Daniel P. Berrange berrange at redhat.com
Wed Mar 14 17:28:01 UTC 2012


On Wed, Mar 14, 2012 at 11:10:24AM -0600, Eric Blake wrote:
> On 03/14/2012 10:50 AM, Daniel P. Berrange wrote:
> >> This looks like it is repeating some of the code in
> >> virsh.c:vshCommandStringGetArg; any chance we can combine them?  In
> >> particular, the ability to mimic shell handling of \ escapes, as well as
> >> the difference in behavior of \ inside "" vs. '', seems like it will
> >> come in handy.
> > 
> > Ah I had forgotten about that code.

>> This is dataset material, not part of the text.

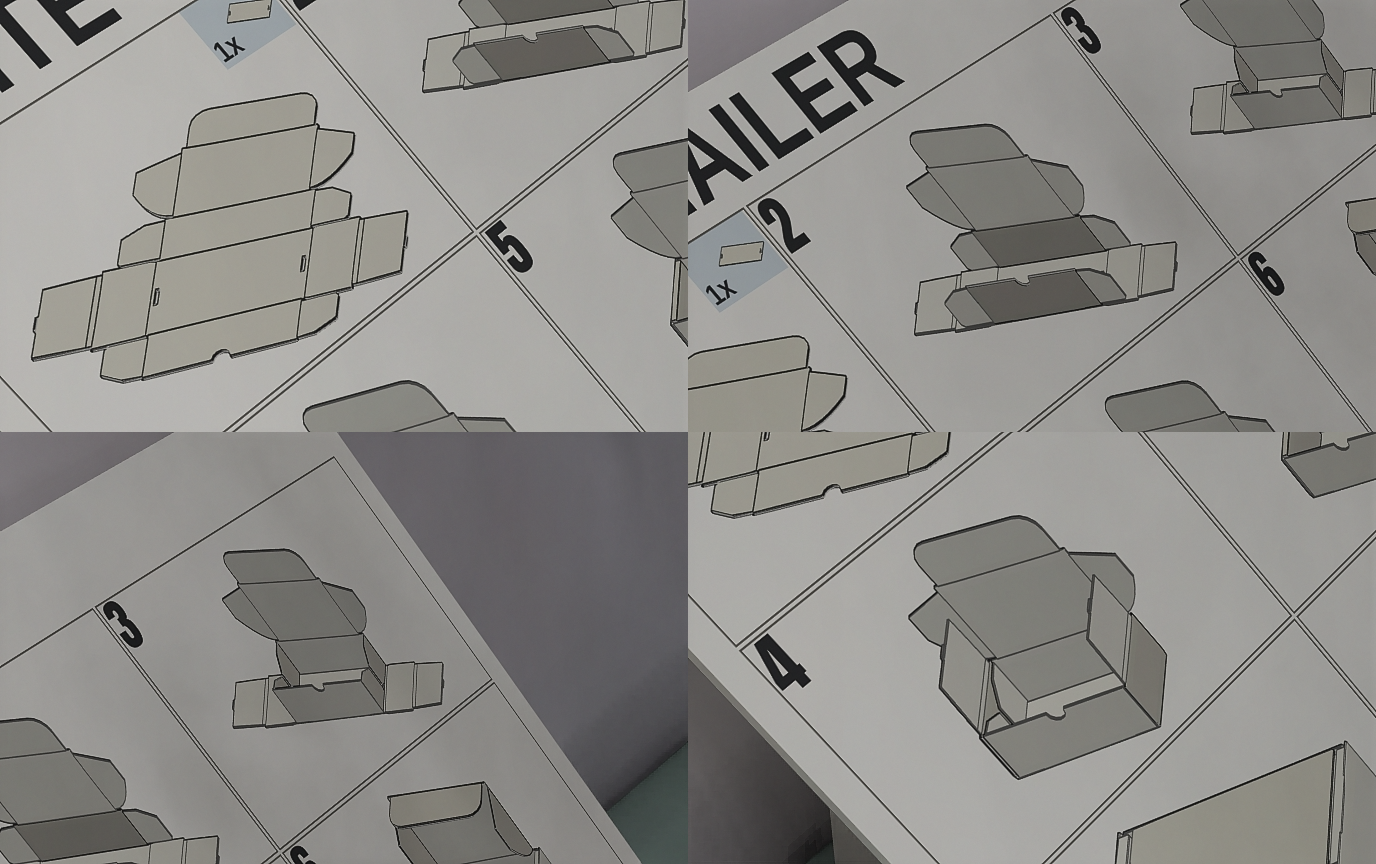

Can you clarify the difference
> > in \ handling.  I guess you mean that inside '', \ can only be used
> > for  \\ and \', while inside "", it can do all the standard shell
> > escapes like \t, \n, etc ?
> 
> Inside '', \ has no special meaning. (There's no way to escape ' inside
> of ').
> 
> Inside "", \ escapes the next byte (important for " and \, but works on
> any byte.
> 
> Outside quotes, \ escapes the next byte.
> 
> And most importantly: concatenating two forms of quoted materials is
> permitted.  Thus:
> 
> foo"b'ar\" "\'' blah\'
> 
> on input becomes this on output:
> 
> foob'ar" ' blah\
> 
> >>
> >> What you have here does neither; although I didn't spot any flaw in the
> >> code, I don't know if it's the algorithm we want to be using.
> > 
> > I should have sent this paired with my other patch for <cmdline>
> > handling in LXC. That is the intended use case for this function.
> > 
> > I'm not sure that anyone has ever clearly defined what escaping
> > syntax is used for /proc/cmdline (which is what <cmdline> is
> > representing.
> 
> Hmm, good point.  If it is /bin/sh doing the parsing, then we know the
> rules (and virsh matches them); but it if is a custom parser in the
> kernel, the we have to match that custom parser.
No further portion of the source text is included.